OS-Seek Optimization

Most popular seek optimization strategies.

1) FCFS(First-Come-First Served) Scheduling:

In FCFS scheduling, the first request to arrive is the first one serviced. FCFS is fair in the same that once a request has arrived, its place in the schedule is fixed. A request cannot be displaced because of the arrival of a higher priority request. FCFS will actually do a lengthy seek to service a distant waiting request even though another request may have just arrived on the same cylinder to which the read-write head is currently positioned. It ignores the positional relationships among the pending requests in the queue. FCFS is acceptable when the load on a disk is light. FCFS tend to saturate the device and response times become large.

2) SSTF(Shortest-Seek-Time-First) Scheduling:

In SSTF Scheduling, the request that results in the shortest seek distance is serviced next, even if that request is not the first one in the queue. SSTF is a cylinder –oriented shceme SSTF seek patterns tend to be highly localized with the result that the innermost and outermost tracks can receive poor service compared with the mid-range tracks. 

SSTF results in better throughput rates than FCFS, and mean response times tend to be lower for moderate loads. One significant drawback is that higher variance occur on response times because of the discrimination against the outermost and innermost tracks. SSTF is useful in batch processing systems where throughput is the major consideration. But its high variance of response times (ie., its lack of predictability) makes it unacceptable in interactive systems.

3) SCAN Scheduling:

Denning developed the SCAN scheduling strategy to overcome the discrimination and high variance in response times of SSTF. SCAN operates like SSTF except that it chooses the request that results in the shortest seek distance in a preferred direction. If the preferred direction is currently outward, then the SCAN strategy chooses the shortest seek distance in the outward direction. SCAN does not change direction until it reaches the outermost cylinder or until there are no further requests pending in the preferred direction. It is sometimes called the elevator algorithm because an elevator normally continues in one direction until there are no more requests pending and then it reverses direction. 

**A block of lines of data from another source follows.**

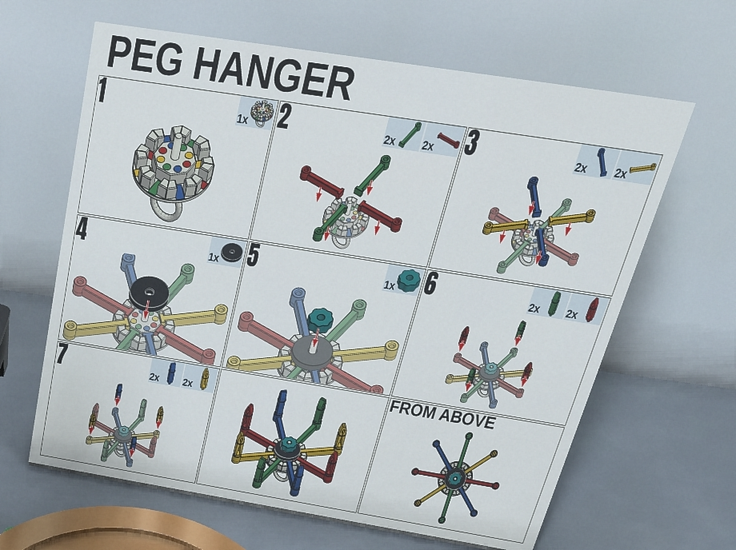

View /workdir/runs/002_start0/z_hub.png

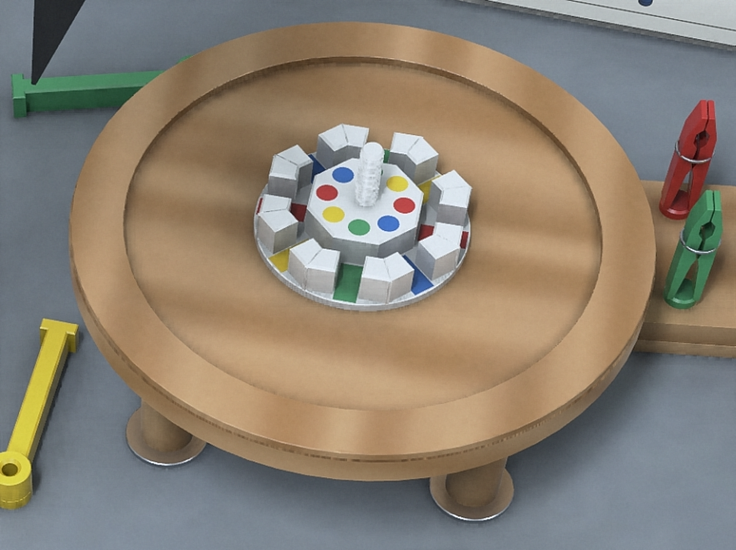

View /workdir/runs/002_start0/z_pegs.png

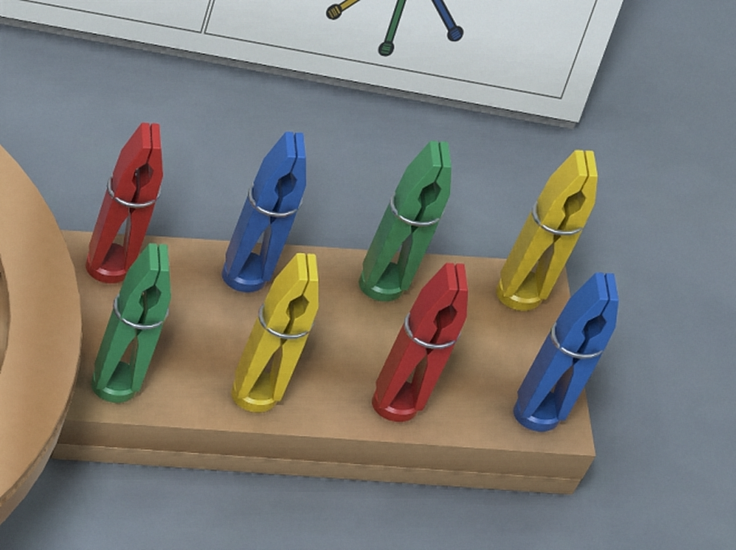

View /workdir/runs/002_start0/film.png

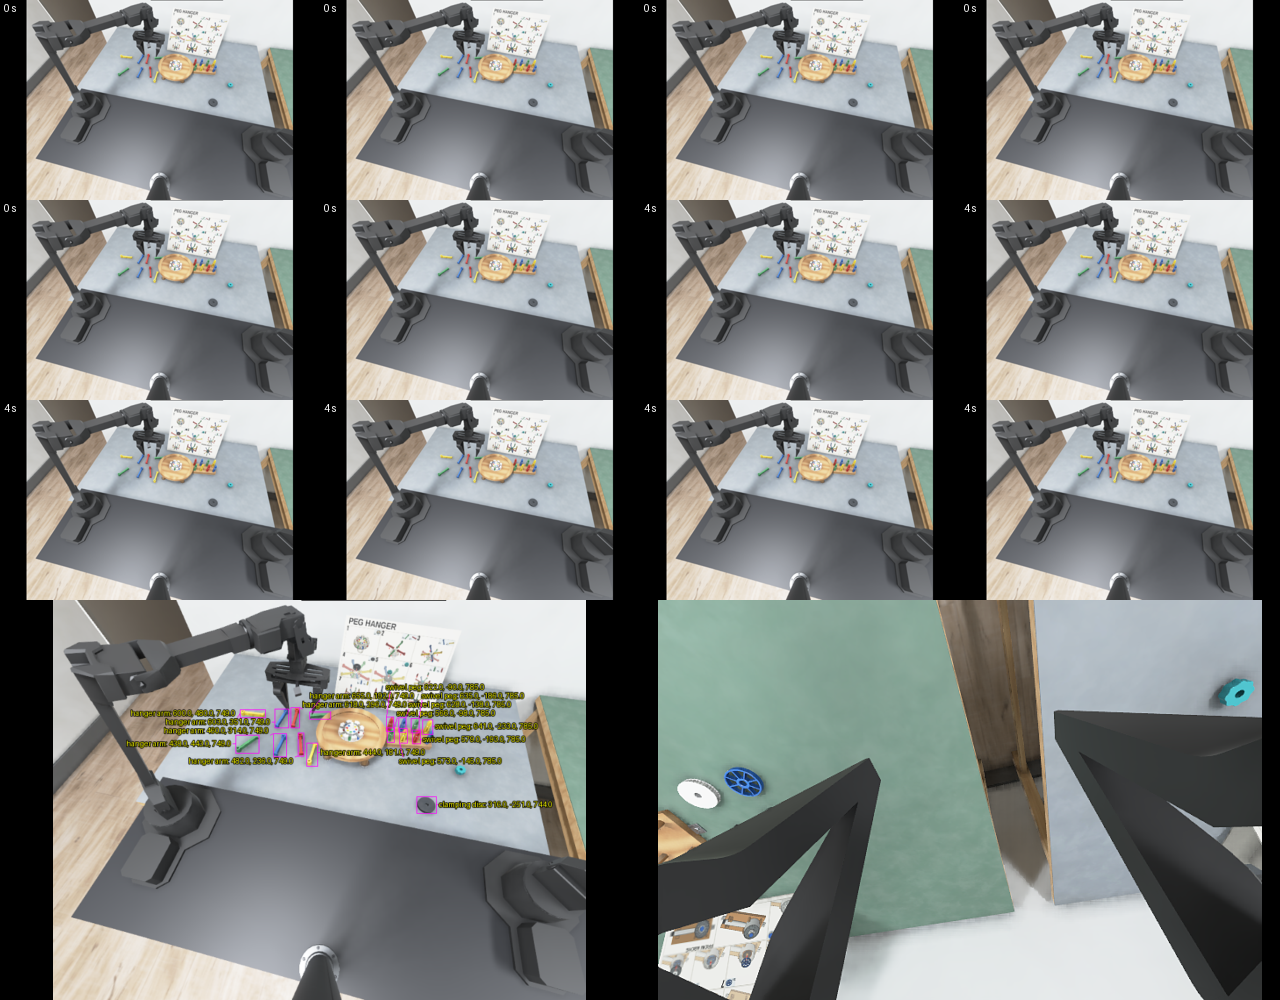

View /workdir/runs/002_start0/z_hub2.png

SCAN behaves very much like SSTF in terms of improved throughput and improved mean response times, but it eliminates much of the discrimination inherent in SSTF schemes and offers much lower variance.

One interesting modification to the basic SCAN strategy is called N-STEP SCAN . In this strategy, the disk arm moves back and forth as in SCAN except that it services only those requests waiting when a particular sweep begins. Requests arriving during a sweep are grouped together and ordered for optimum service during the return sweep. N-STEP SCAN offers good performance in throughput and mean response time. N-STEP has a lower variance of response times than either SSTF or conventional SCAN scheduling. N-STEP SCAN avoids the possibility of indefinite postponement occurring if a large number of requests arrive for the current cylinder. It saves these requests for servicing on the return sweep. 

Another interesting modification to the basic SCAN strategy is called C-SCAN (for circular SCAN). In C-SCAN strategy, the arm moves from the outer cylinder to the inner cylinder, servicing requests on a shortest-seek basis. When the arm has completed its inward sweep, it jumps (without servicing requests) to the request nearer the outermost cylinder, and then resumes its inward sweep processing requests. Thus C-SCAN completely eliminates the discrimination against requests for the innermost or outermost cylinder. It has a very small variance in response times. At low loading, the SCAN policy is best. At medium to heavy loading, C-SCAN yields the best results.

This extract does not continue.